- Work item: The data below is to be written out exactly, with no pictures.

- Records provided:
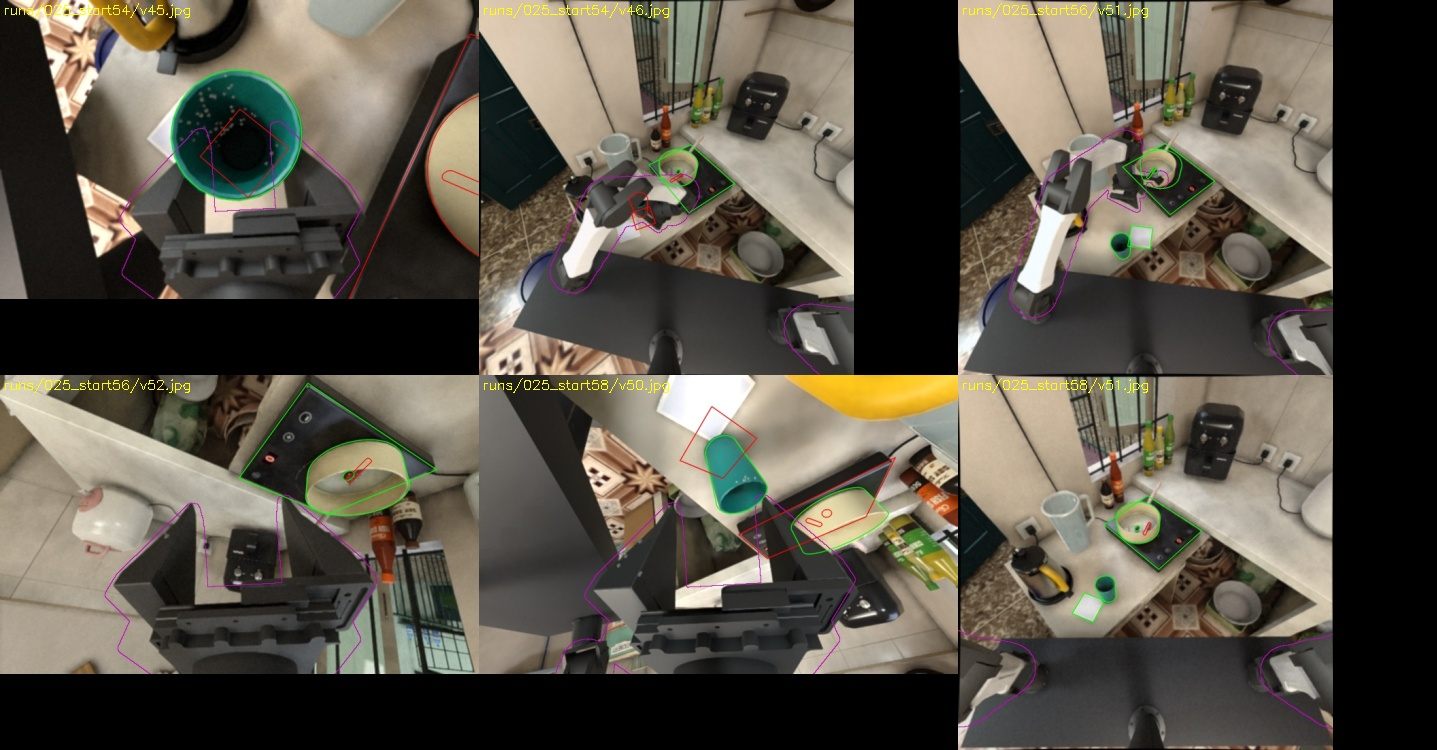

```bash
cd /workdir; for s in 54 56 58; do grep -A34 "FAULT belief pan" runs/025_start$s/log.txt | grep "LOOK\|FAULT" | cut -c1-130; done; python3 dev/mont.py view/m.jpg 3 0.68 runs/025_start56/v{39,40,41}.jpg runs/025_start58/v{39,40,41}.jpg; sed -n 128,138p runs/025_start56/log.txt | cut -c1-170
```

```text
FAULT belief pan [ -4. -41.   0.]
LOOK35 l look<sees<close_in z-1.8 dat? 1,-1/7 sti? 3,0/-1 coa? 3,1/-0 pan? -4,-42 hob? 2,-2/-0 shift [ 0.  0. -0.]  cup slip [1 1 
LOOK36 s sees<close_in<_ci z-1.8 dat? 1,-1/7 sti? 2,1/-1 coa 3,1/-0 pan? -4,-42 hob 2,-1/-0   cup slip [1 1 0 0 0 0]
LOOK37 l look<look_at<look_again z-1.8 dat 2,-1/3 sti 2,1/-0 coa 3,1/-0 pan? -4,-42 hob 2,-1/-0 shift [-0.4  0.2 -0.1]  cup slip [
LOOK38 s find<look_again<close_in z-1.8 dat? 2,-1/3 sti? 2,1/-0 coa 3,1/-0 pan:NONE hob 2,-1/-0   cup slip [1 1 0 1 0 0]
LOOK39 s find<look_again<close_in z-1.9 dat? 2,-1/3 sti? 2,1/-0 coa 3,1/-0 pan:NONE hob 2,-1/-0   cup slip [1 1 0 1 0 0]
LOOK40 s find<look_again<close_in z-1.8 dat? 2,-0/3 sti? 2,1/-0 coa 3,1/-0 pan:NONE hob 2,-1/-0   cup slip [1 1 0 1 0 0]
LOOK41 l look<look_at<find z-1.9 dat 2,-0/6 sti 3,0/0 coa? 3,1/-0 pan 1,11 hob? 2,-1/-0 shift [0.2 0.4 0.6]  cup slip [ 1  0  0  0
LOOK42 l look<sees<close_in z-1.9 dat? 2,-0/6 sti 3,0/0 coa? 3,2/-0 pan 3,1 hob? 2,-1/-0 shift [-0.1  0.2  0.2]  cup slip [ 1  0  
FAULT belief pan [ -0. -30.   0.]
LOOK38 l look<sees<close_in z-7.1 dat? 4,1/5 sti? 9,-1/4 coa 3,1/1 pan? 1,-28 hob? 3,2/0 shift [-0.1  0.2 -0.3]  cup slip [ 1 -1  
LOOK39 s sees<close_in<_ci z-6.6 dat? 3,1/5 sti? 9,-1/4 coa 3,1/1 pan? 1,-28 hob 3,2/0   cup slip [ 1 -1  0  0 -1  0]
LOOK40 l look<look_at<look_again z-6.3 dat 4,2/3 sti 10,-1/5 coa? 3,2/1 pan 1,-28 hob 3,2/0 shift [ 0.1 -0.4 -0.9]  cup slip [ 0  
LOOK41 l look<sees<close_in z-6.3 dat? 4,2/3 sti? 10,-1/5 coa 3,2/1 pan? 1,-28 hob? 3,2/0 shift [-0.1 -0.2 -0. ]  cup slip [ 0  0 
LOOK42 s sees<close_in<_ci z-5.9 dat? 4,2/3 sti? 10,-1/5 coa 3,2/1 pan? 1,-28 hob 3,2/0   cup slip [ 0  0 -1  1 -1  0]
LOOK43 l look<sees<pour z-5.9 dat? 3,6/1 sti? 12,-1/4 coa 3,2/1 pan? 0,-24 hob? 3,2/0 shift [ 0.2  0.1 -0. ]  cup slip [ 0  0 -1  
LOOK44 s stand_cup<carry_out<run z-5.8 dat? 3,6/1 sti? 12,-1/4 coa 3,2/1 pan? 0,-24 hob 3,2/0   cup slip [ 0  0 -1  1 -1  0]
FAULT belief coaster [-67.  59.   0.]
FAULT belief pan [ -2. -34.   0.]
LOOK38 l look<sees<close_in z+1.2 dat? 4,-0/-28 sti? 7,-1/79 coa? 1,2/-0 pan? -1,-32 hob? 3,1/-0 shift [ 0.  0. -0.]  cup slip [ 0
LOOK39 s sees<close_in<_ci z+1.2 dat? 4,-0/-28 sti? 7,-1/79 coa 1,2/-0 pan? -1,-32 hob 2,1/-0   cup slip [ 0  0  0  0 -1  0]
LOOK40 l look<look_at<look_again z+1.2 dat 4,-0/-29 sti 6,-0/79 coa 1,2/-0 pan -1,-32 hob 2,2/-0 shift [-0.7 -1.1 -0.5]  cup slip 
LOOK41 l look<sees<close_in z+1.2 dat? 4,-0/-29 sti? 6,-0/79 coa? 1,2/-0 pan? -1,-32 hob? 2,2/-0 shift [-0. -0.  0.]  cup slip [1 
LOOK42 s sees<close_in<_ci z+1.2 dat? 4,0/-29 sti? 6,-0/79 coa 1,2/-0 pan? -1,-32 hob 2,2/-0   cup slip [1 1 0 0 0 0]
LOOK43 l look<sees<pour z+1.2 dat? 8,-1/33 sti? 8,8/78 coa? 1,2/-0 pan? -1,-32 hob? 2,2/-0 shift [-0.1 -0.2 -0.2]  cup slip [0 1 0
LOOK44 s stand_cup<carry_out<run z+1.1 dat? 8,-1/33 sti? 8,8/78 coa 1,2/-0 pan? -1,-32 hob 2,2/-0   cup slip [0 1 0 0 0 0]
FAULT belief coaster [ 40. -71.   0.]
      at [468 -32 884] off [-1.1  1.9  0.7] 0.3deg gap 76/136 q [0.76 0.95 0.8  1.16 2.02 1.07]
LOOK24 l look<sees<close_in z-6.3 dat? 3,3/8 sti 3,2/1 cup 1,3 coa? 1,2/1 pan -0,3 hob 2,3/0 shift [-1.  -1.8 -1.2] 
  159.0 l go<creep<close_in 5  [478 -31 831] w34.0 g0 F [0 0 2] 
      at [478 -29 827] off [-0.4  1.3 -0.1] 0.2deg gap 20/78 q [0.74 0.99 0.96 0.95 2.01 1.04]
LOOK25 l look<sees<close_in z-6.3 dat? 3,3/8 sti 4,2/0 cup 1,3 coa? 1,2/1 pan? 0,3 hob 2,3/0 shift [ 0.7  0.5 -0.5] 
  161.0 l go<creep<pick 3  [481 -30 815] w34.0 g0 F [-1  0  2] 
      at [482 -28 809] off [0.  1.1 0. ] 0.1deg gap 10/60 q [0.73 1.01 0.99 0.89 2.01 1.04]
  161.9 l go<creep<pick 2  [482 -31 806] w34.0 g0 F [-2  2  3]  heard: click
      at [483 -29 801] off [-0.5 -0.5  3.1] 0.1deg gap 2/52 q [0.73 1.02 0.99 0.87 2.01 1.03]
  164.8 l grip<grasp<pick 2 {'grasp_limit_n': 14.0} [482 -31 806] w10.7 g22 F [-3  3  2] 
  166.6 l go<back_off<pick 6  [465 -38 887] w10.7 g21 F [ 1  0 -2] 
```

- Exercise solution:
```bash
cd /workdir; for s in 54 56 58; do grep -A34 "FAULT belief pan" runs/025_start$s/log.txt | grep "LOOK\|FAULT" | cut -c1-130; done; python3 dev/mont.py view/m.jpg 3 0.68 runs/025_start56/v{39,40,41}.jpg runs/025_start58/v{39,40,41}.jpg; sed -n 128,138p runs/025_start56/log.txt | cut -c1-170
```

```text
FAULT belief pan [ -4. -41.   0.]
LOOK35 l look<sees<close_in z-1.8 dat? 1,-1/7 sti? 3,0/-1 coa? 3,1/-0 pan? -4,-42 hob? 2,-2/-0 shift [ 0.  0. -0.]  cup slip [1 1 
LOOK36 s sees<close_in<_ci z-1.8 dat? 1,-1/7 sti? 2,1/-1 coa 3,1/-0 pan? -4,-42 hob 2,-1/-0   cup slip [1 1 0 0 0 0]
LOOK37 l look<look_at<look_again z-1.8 dat 2,-1/3 sti 2,1/-0 coa 3,1/-0 pan? -4,-42 hob 2,-1/-0 shift [-0.4  0.2 -0.1]  cup slip [
LOOK38 s find<look_again<close_in z-1.8 dat? 2,-1/3 sti? 2,1/-0 coa 3,1/-0 pan:NONE hob 2,-1/-0   cup slip [1 1 0 1 0 0]
LOOK39 s find<look_again<close_in z-1.9 dat? 2,-1/3 sti? 2,1/-0 coa 3,1/-0 pan:NONE hob 2,-1/-0   cup slip [1 1 0 1 0 0]
LOOK40 s find<look_again<close_in z-1.8 dat? 2,-0/3 sti? 2,1/-0 coa 3,1/-0 pan:NONE hob 2,-1/-0   cup slip [1 1 0 1 0 0]
LOOK41 l look<look_at<find z-1.9 dat 2,-0/6 sti 3,0/0 coa? 3,1/-0 pan 1,11 hob? 2,-1/-0 shift [0.2 0.4 0.6]  cup slip [ 1  0  0  0
LOOK42 l look<sees<close_in z-1.9 dat? 2,-0/6 sti 3,0/0 coa? 3,2/-0 pan 3,1 hob? 2,-1/-0 shift [-0.1  0.2  0.2]  cup slip [ 1  0  
FAULT belief pan [ -0. -30.   0.]
LOOK38 l look<sees<close_in z-7.1 dat? 4,1/5 sti? 9,-1/4 coa 3,1/1 pan? 1,-28 hob? 3,2/0 shift [-0.1  0.2 -0.3]  cup slip [ 1 -1  
LOOK39 s sees<close_in<_ci z-6.6 dat? 3,1/5 sti? 9,-1/4 coa 3,1/1 pan? 1,-28 hob 3,2/0   cup slip [ 1 -1  0  0 -1  0]
LOOK40 l look<look_at<look_again z-6.3 dat 4,2/3 sti 10,-1/5 coa? 3,2/1 pan 1,-28 hob 3,2/0 shift [ 0.1 -0.4 -0.9]  cup slip [ 0  
LOOK41 l look<sees<close_in z-6.3 dat? 4,2/3 sti? 10,-1/5 coa 3,2/1 pan? 1,-28 hob? 3,2/0 shift [-0.1 -0.2 -0. ]  cup slip [ 0  0 
LOOK42 s sees<close_in<_ci z-5.9 dat? 4,2/3 sti? 10,-1/5 coa 3,2/1 pan? 1,-28 hob 3,2/0   cup slip [ 0  0 -1  1 -1  0]
LOOK43 l look<sees<pour z-5.9 dat? 3,6/1 sti? 12,-1/4 coa 3,2/1 pan? 0,-24 hob? 3,2/0 shift [ 0.2  0.1 -0. ]  cup slip [ 0  0 -1  
LOOK44 s stand_cup<carry_out<run z-5.8 dat? 3,6/1 sti? 12,-1/4 coa 3,2/1 pan? 0,-24 hob 3,2/0   cup slip [ 0  0 -1  1 -1  0]
FAULT belief coaster [-67.  59.   0.]
FAULT belief pan [ -2. -34.   0.]
LOOK38 l look<sees<close_in z+1.2 dat? 4,-0/-28 sti? 7,-1/79 coa? 1,2/-0 pan? -1,-32 hob? 3,1/-0 shift [ 0.  0. -0.]  cup slip [ 0
LOOK39 s sees<close_in<_ci z+1.2 dat? 4,-0/-28 sti? 7,-1/79 coa 1,2/-0 pan? -1,-32 hob 2,1/-0   cup slip [ 0  0  0  0 -1  0]
LOOK40 l look<look_at<look_again z+1.2 dat 4,-0/-29 sti 6,-0/79 coa 1,2/-0 pan -1,-32 hob 2,2/-0 shift [-0.7 -1.1 -0.5]  cup slip 
LOOK41 l look<sees<close_in z+1.2 dat? 4,-0/-29 sti? 6,-0/79 coa? 1,2/-0 pan? -1,-32 hob? 2,2/-0 shift [-0. -0.  0.]  cup slip [1 
LOOK42 s sees<close_in<_ci z+1.2 dat? 4,0/-29 sti? 6,-0/79 coa 1,2/-0 pan? -1,-32 hob 2,2/-0   cup slip [1 1 0 0 0 0]
LOOK43 l look<sees<pour z+1.2 dat? 8,-1/33 sti? 8,8/78 coa? 1,2/-0 pan? -1,-32 hob? 2,2/-0 shift [-0.1 -0.2 -0.2]  cup slip [0 1 0
LOOK44 s stand_cup<carry_out<run z+1.1 dat? 8,-1/33 sti? 8,8/78 coa 1,2/-0 pan? -1,-32 hob 2,2/-0   cup slip [0 1 0 0 0 0]
FAULT belief coaster [ 40. -71.   0.]
      at [468 -32 884] off [-1.1  1.9  0.7] 0.3deg gap 76/136 q [0.76 0.95 0.8  1.16 2.02 1.07]
LOOK24 l look<sees<close_in z-6.3 dat? 3,3/8 sti 3,2/1 cup 1,3 coa? 1,2/1 pan -0,3 hob 2,3/0 shift [-1.  -1.8 -1.2] 
  159.0 l go<creep<close_in 5  [478 -31 831] w34.0 g0 F [0 0 2] 
      at [478 -29 827] off [-0.4  1.3 -0.1] 0.2deg gap 20/78 q [0.74 0.99 0.96 0.95 2.01 1.04]
LOOK25 l look<sees<close_in z-6.3 dat? 3,3/8 sti 4,2/0 cup 1,3 coa? 1,2/1 pan? 0,3 hob 2,3/0 shift [ 0.7  0.5 -0.5] 
  161.0 l go<creep<pick 3  [481 -30 815] w34.0 g0 F [-1  0  2] 
      at [482 -28 809] off [0.  1.1 0. ] 0.1deg gap 10/60 q [0.73 1.01 0.99 0.89 2.01 1.04]
  161.9 l go<creep<pick 2  [482 -31 806] w34.0 g0 F [-2  2  3]  heard: click
      at [483 -29 801] off [-0.5 -0.5  3.1] 0.1deg gap 2/52 q [0.73 1.02 0.99 0.87 2.01 1.03]
  164.8 l grip<grasp<pick 2 {'grasp_limit_n': 14.0} [482 -31 806] w10.7 g22 F [-3  3  2] 
  166.6 l go<back_off<pick 6  [465 -38 887] w10.7 g21 F [ 1  0 -2] 
```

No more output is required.